Behrouz Chamanara, a linguistic professor at the Western Kurdish University in Iran, was dismissed shortly after his qualifications were rejected by the local intelligence agency in September. Chamanara was arrested and interrogated in November 2022 for allegedly participating in anti-government protests held at the university in the Kurdish province. Following his dismissal, he moved to Germany.
Speaking to Radio Farda, a subsidiary of Radio Free Europe, Chamanara stated that the clerical leadership in Iran has been trying to control the universities since the Islamic revolution of 1979. When faced with public resistance, the authorities exert increasing pressure on the universities, he claimed.
According to Chamanara, this strategy has allowed Tehran to silence the professors, though not the students, to a certain extent. Nevertheless, he believes that this situation is not sustainable because universities have traditionally been the places where freedom is embraced and valued.

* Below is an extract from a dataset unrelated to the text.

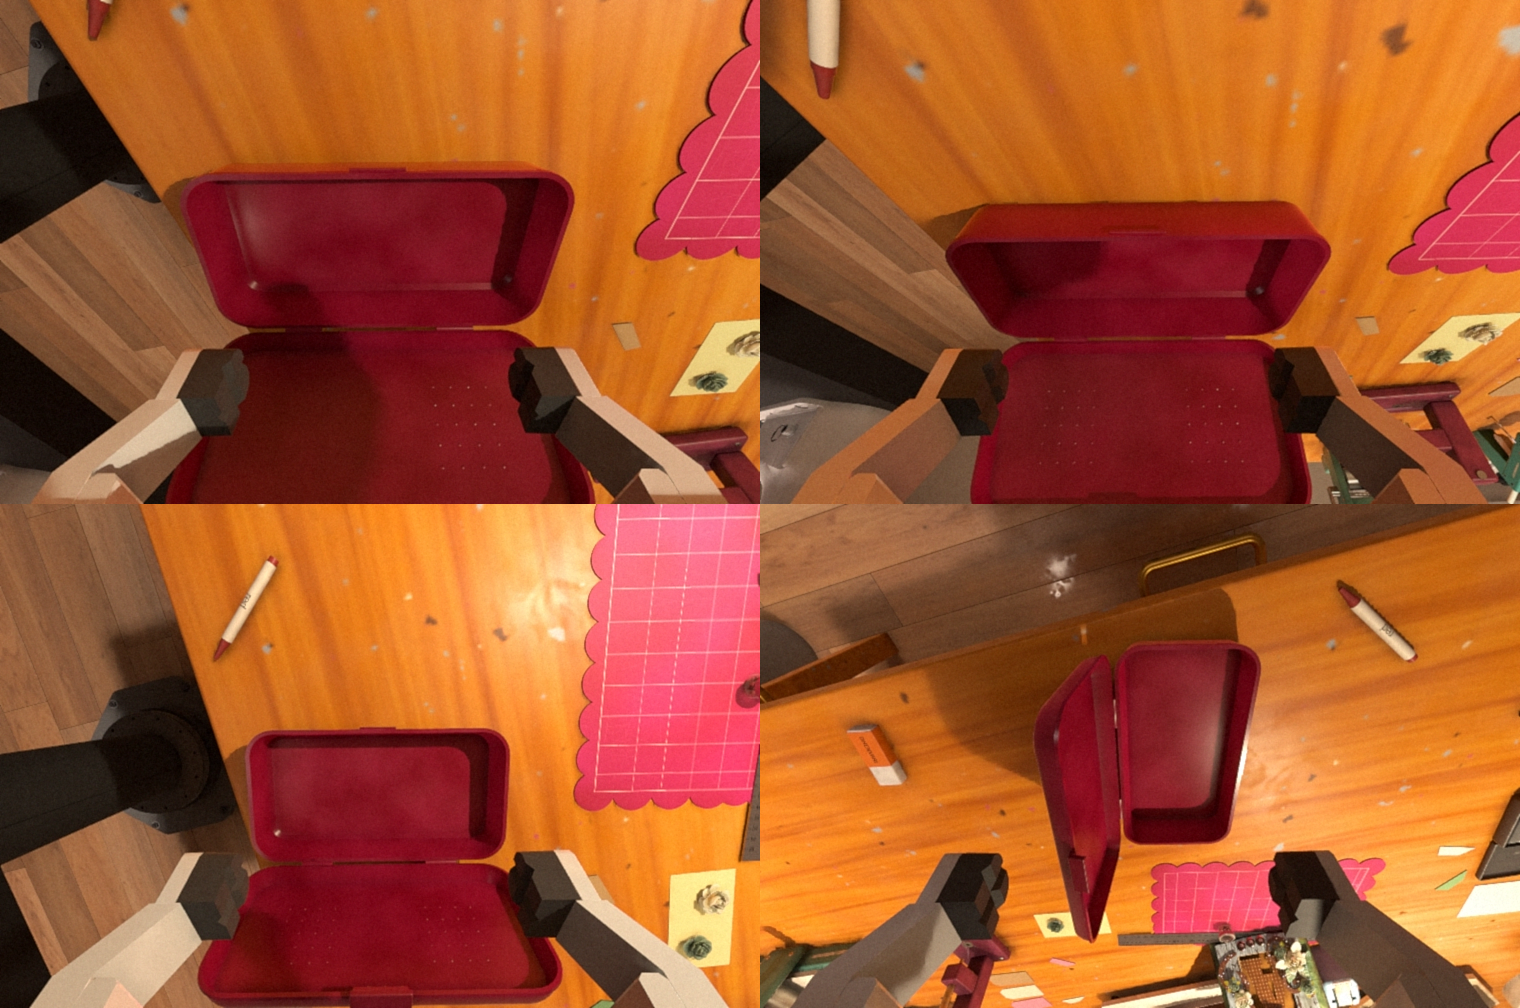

Chamanara stated that a climate of fear has prevailed since the authorities targeted universities in response to nationwide protests triggered by the death of a 22-year-old Kurdish Iranian woman, Mahsa Amini, in police custody in September 2022. Amini was arrested for allegedly wearing her hijab improperly, and witnesses claim she was abused. Her death led to widespread outrage among Kurds and other minority groups and sparked the Women, Life, Freedom movement, which protested for women’s rights and against the strict hijab law.
Universities, which have long been strongholds of opposition voices in Iran, quickly became the centers of the protests. Female students removed their hijabs and joined male students in sit-ins to demand change. The authorities brutally suppressed the protests, resulting in the deaths of over 500 protesters nationwide within a few months. Student organizations were shut down, thousands of students and professors faced discipline or dismissal, and strict security measures were imposed.
The Kurdish University and several other educational institutions situated in Amini’s hometown were at the forefront of the protests and subsequent harsh response from the authorities.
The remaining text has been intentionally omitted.